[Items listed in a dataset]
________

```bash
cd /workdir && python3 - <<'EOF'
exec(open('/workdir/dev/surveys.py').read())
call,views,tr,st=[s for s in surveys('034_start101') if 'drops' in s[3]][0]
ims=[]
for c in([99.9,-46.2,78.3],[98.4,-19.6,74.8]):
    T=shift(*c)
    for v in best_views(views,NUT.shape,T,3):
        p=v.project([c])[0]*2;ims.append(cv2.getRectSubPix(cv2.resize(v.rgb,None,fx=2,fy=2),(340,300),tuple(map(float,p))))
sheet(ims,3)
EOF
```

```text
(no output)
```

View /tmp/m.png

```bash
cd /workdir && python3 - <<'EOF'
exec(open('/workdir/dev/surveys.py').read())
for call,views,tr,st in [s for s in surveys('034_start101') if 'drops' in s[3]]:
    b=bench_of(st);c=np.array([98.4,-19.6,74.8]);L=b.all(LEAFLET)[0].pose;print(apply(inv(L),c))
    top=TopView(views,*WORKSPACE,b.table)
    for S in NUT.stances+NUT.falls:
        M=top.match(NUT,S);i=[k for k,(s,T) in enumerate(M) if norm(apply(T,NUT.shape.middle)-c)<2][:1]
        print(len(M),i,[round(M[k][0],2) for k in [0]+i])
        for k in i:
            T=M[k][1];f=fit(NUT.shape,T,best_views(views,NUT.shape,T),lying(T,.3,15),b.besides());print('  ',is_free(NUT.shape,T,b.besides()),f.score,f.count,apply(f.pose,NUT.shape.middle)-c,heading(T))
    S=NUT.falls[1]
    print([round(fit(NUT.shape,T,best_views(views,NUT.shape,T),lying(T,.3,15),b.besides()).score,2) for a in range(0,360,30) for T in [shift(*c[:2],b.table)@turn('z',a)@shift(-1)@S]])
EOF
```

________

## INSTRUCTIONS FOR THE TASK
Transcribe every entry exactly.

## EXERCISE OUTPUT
```bash
cd /workdir && python3 - <<'EOF'
exec(open('/workdir/dev/surveys.py').read())
call,views,tr,st=[s for s in surveys('034_start101') if 'drops' in s[3]][0]
ims=[]
for c in([99.9,-46.2,78.3],[98.4,-19.6,74.8]):
    T=shift(*c)
    for v in best_views(views,NUT.shape,T,3):
        p=v.project([c])[0]*2;ims.append(cv2.getRectSubPix(cv2.resize(v.rgb,None,fx=2,fy=2),(340,300),tuple(map(float,p))))
sheet(ims,3)
EOF
```

```text
(no output)
```

View /tmp/m.png

```bash
cd /workdir && python3 - <<'EOF'
exec(open('/workdir/dev/surveys.py').read())
for call,views,tr,st in [s for s in surveys('034_start101') if 'drops' in s[3]]:
    b=bench_of(st);c=np.array([98.4,-19.6,74.8]);L=b.all(LEAFLET)[0].pose;print(apply(inv(L),c))
    top=TopView(views,*WORKSPACE,b.table)
    for S in NUT.stances+NUT.falls:
        M=top.match(NUT,S);i=[k for k,(s,T) in enumerate(M) if norm(apply(T,NUT.shape.middle)-c)<2][:1]
        print(len(M),i,[round(M[k][0],2) for k in [0]+i])
        for k in i:
            T=M[k][1];f=fit(NUT.shape,T,best_views(views,NUT.shape,T),lying(T,.3,15),b.besides());print('  ',is_free(NUT.shape,T,b.besides()),f.score,f.count,apply(f.pose,NUT.shape.middle)-c,heading(T))
    S=NUT.falls[1]
    print([round(fit(NUT.shape,T,best_views(views,NUT.shape,T),lying(T,.3,15),b.besides()).score,2) for a in range(0,360,30) for T in [shift(*c[:2],b.table)@turn('z',a)@shift(-1)@S]])
EOF
```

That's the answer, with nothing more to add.